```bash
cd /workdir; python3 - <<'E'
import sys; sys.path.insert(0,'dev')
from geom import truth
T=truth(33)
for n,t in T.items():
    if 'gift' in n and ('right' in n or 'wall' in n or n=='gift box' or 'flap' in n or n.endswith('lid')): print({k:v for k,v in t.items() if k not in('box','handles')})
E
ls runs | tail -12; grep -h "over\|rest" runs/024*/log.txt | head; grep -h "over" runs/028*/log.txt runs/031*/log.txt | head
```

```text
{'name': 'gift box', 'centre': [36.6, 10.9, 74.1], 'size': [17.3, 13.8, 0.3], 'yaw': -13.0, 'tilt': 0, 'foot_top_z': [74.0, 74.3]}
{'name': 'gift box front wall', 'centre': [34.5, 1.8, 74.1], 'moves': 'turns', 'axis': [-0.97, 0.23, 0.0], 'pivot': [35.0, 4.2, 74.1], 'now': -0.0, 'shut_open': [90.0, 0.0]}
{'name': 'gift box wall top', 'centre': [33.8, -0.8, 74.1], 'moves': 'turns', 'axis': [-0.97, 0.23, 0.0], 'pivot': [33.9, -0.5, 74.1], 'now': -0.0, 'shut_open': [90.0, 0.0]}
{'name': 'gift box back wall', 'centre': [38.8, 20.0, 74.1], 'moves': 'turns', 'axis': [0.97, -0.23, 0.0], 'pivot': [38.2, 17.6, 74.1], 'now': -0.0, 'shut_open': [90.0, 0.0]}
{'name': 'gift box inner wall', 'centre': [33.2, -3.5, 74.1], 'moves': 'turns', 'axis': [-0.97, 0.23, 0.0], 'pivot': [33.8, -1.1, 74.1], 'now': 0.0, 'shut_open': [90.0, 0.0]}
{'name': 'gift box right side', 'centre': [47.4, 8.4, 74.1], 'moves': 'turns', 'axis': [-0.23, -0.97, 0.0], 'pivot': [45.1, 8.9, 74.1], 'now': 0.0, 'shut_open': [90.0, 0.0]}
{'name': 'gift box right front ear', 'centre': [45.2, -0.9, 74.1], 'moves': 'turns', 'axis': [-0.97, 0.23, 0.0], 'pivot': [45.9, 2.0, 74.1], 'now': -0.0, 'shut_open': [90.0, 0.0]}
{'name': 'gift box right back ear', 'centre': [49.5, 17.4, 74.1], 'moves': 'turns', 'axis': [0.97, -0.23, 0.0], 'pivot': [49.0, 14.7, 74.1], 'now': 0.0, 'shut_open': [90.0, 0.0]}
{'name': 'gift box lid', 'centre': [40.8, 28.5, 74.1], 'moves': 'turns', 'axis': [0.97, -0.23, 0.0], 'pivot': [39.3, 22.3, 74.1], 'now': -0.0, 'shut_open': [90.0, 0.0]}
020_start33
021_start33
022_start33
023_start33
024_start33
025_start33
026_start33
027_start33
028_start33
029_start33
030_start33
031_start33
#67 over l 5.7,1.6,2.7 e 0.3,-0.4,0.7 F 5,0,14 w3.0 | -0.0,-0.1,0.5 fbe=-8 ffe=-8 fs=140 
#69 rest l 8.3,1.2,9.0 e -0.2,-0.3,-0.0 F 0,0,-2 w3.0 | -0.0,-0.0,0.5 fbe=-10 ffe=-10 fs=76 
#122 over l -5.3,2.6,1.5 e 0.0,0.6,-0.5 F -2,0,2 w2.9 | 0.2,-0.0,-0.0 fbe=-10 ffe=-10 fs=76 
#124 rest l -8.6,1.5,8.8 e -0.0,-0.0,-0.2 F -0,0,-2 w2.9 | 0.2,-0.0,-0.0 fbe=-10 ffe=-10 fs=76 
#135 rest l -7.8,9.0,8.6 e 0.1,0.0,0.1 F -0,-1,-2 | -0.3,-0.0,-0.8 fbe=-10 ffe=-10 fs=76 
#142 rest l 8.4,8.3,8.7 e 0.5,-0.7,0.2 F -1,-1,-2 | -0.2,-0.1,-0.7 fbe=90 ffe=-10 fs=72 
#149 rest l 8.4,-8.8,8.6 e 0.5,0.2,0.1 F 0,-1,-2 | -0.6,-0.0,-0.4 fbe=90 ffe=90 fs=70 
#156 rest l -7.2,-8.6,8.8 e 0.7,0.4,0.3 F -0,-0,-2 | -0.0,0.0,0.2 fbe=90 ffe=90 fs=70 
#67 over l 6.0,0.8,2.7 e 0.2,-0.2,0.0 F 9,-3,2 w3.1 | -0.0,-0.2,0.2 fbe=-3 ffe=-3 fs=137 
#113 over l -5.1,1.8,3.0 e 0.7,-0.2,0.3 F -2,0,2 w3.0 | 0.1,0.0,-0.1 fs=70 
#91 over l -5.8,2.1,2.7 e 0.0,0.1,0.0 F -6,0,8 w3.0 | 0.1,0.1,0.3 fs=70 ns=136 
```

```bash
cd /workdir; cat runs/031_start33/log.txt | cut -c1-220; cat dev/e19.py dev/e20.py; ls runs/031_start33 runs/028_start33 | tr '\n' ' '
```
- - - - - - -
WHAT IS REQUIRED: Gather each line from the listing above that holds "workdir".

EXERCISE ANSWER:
cd /workdir; python3 - <<'E'
cd /workdir; cat runs/031_start33/log.txt | cut -c1-220; cat dev/e19.py dev/e20.py; ls runs/031_start33 runs/028_start33 | tr '\n' ' '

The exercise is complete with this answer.